Las primeras imágenes de la femme fatale nacieron al amparo de las nuevas formas de fantasía y de sensibilidad que el hombre desarrolló a causa del desarrollo industrial y sus consecuencias sociales. El estereotipo de mujer perversa y cruel formado durante el Romanticismo europeo está perfectamente resuelto en las numerosísimas descripciones que pululan por las novelas de los escritores contemporáneos. Las primeras imágenes, consideradas el germen de su iconografía, salieron de los talleres londinenses de la Hermandad Prerrafaelista, siendo su revolución más moral que estrictamente pictórica. Estos artistas fueron los primeros en idealizar a la figura femenina hasta hacerla irreal.

El debate sobre la construcción de esta mujer ilusoria continuó imparable, dando el salto a los nuevos soportes que iban apareciendo y que llegaban cada vez a más capas de la sociedad. Primero sucedió a través de la publicidad, hija predilecta del nuevo capitalismo que avanzaba imparable. Los carteles publicitarios pasaron de ser pictóricos a utilizar la fotografía como símbolo de modernidad. Comenzó a utilizarse el cuerpo femenino como un espectáculo y, como consecuencia, el inicio de la comercialización de la rebeldía y el erotismo: la elevación de la persona al nivel de mercancía, algo aceptado actualmente en los valores sociales con total naturalidad.

De esta manera, en las primeras décadas del siglo XX, apareció en el juego de roles femeninos una nueva pieza de ajedrez que complicaba el hasta entonces perfectamente definido tablero de fichas blancas (María, el modelo doméstico aceptado moralmente) y negras (Eva, la ambiciosa y peligrosa hija de la perversidad). La mujer-mercancía, la señorita-maniquí es la tercera vía que surge entonces al amparo del capitalismo y que desembocará en una nueva identidad que se alejará del estereotipo de femme fatale tal como se concebía hasta entonces; principalmente porque su objetivo no es seducir al hombre, sino, muy al contrario, a la mujer. Este nuevo cliché, que desembocará en las modelos actuales, tenía la función de fomentar «la fábrica de sueños» durante la eclosión de las sociedades de consumo modernas.

El cine fue el nuevo medio por el que la mujer seguía siendo «el juguete más peligroso» para el hombre y el medio que popularizó el glamour y la sofisticación que actualmente asociamos a este irresistible estereotipo. El negocio del espectáculo, la industria de la moda y la imagen de la mujer fuerte y poderosamente atractiva tuvieron su mejor aliado en la nueva ola de actrices que surgieron durante la Gran Depresión. Ellas abrieron un nuevo perfil de femme fatale que ponía de manifiesto que el ideal seguía vivo y nada hacía presagiar que fuera a desaparecer. Pero con una diferencia fundamental: el estereotipo de los románticos era irresistible con las «medias rotas» como la Carmen de Mérimée; la mujer fatal del siglo XX debía ser sofisticada, pues su papel tenía que pasar por caja. ¿Evitaría la guerra social la reducción o limitación de «armamentos»? Sin duda, la limitaría. Esa nueva mujer hacía soñar a hombres y a mujeres.

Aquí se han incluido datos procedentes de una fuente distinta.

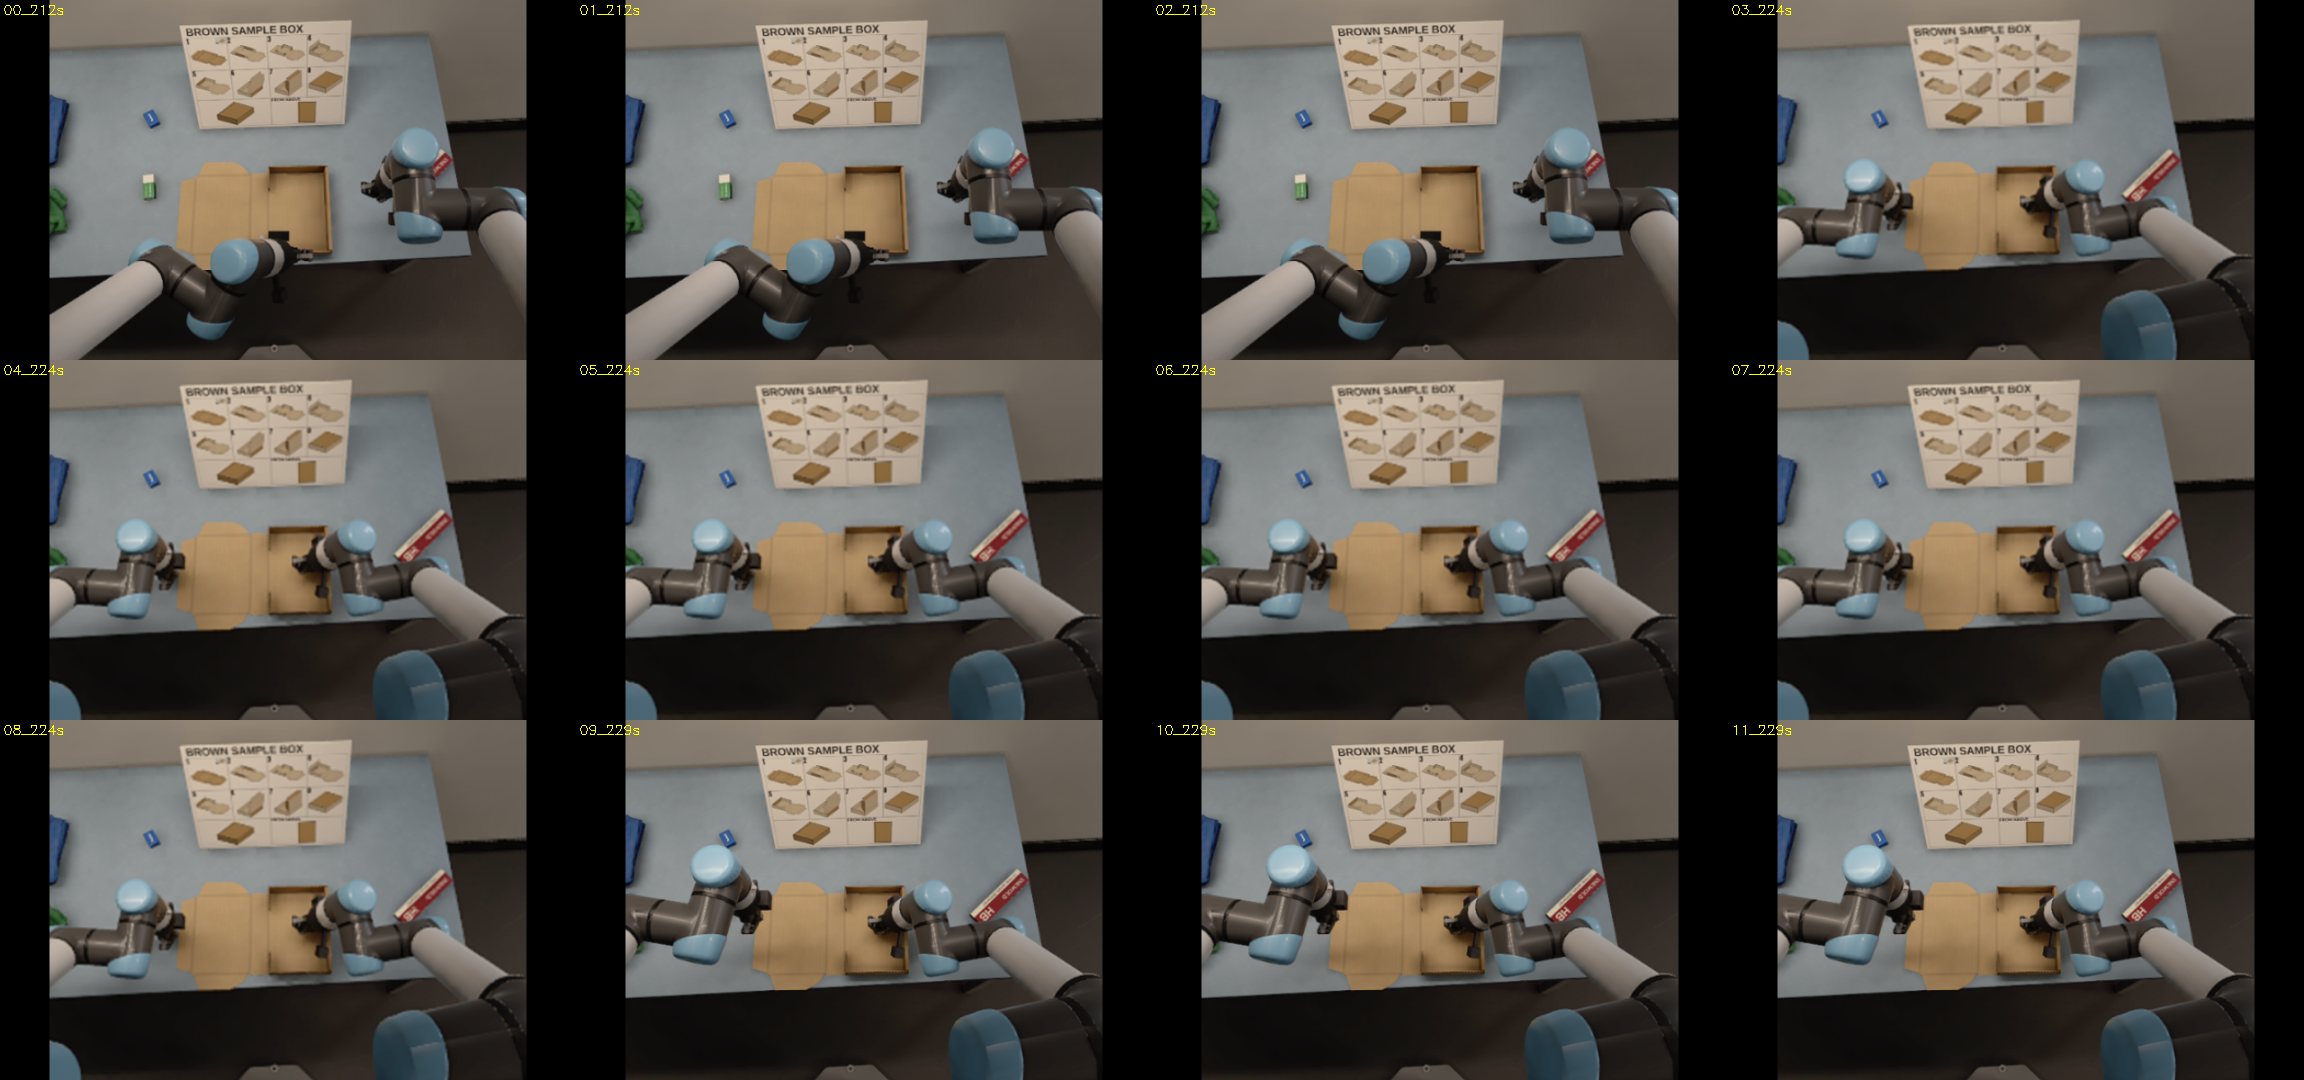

El tema de fondo de toda esta iconografía, que no es más que el reajuste del rol femenino en la sociedad (el reiterado hasta la saciedad binomio Eva/María), es un debate sine die. A fin de cuentas, se trata de una rebelión contra el orden social y la tradicional distribución de papeles. Pero, no obstante, hay una realidad que, por mucho que se avance, es insalvable: es la mujer y solo ella la que engendra, y antes de eso debe seducir al varón para que ello sea posible. Se puede hacer un alto en la civilización, pero, si no queremos que esta desaparezca, hay que respetar la naturaleza propia de esta realidad para que la especie continúe. ¿Cómo omitir una objetividad como esta? En mi firme propósito de huir de lo convencional y trazar una línea en el aire, más espiritual, concluyo aseverando que el hombre y la mujer son un hervidero de pasiones y que, gracias a ellas, estamos hoy todos los presentes aquí.

Clara Zamora Meca, profesora de la Universidad Pablo de Olavide de Sevilla.